Bow Kum (1888 – August 15, 1909) known as Sweet Flower was a Chinese-born human trafficking victim held by the Hip Sing Tong and later the On Leong Tong around the turn of the 20th century. Her murder was one of the most well-publicized and notorious crimes in New York's history and was the cause of the year-long Tong War between the On Leong Tong and its rivals the Hip Sings and the Four Brothers.

==Early life==
Bow Kum was born in Canton, China, in 1888.

==Chinese Tong slave girl==
As a young girl, she was sold by her father for only a few dollars and brought to San Francisco around 1907, where she was purchased for $3,000 by Low Hee Tong. Tong, a high-ranking member of the Hip Sings and Four Brothers, lived with her for four years until he was arrested by police.

When he was unable to produce a marriage license for Bow Kum, she was placed with Christian missionaries under Donaldina Cameron, a Scotswoman who spent much of her life helping young Chinese slave girls escape from tongs. Bow Kum eventually married Tchin Len, a truck gardener and member of the On Leong Tong, who took her back to New York as his wife.

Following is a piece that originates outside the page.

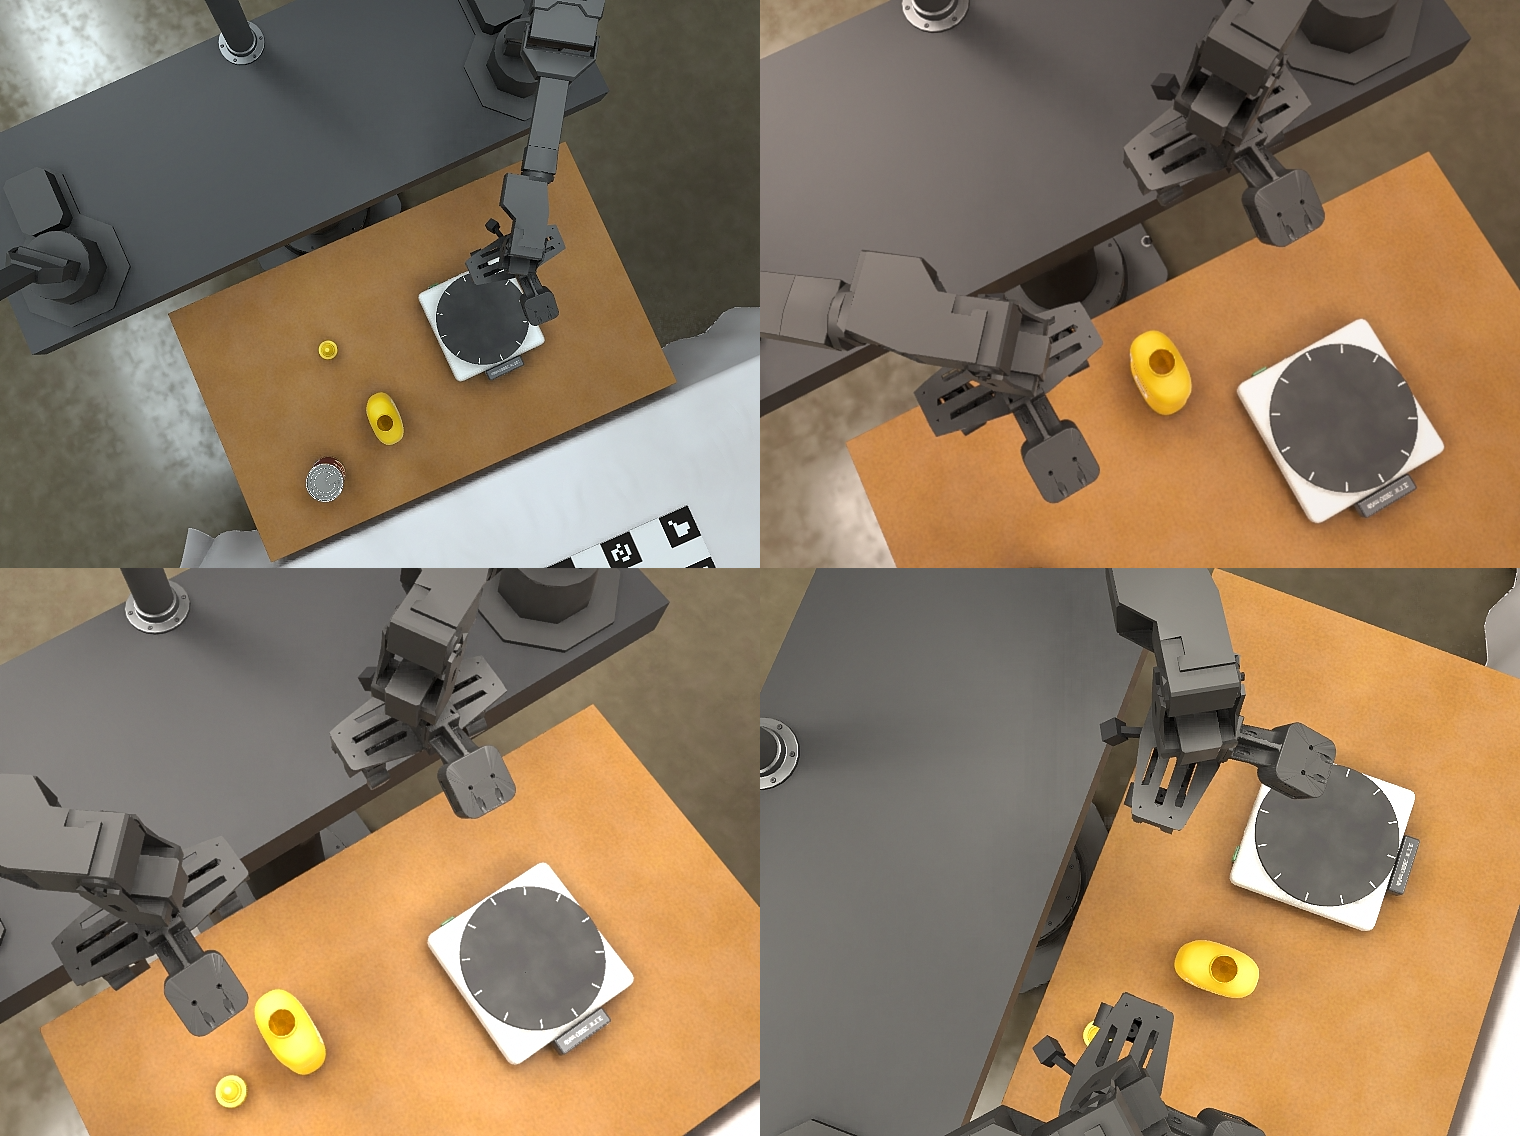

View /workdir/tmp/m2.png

==Murder and 1909 New York Tong War==
Len was eventually confronted by Low Hee Tong, who demanded compensation for the money he had "invested" in the girl, but Len refused to pay him. Low Hee Tong then petitioned the Hip Sings and the Four Brothers in a letter explaining his grievance. The Tong leaders felt his claim was justified and made demands upon the On Leong Tong on Low Hee Tong's behalf. When the On Leong Tong ignored them, the Hip Sings and the Four Brothers declared war.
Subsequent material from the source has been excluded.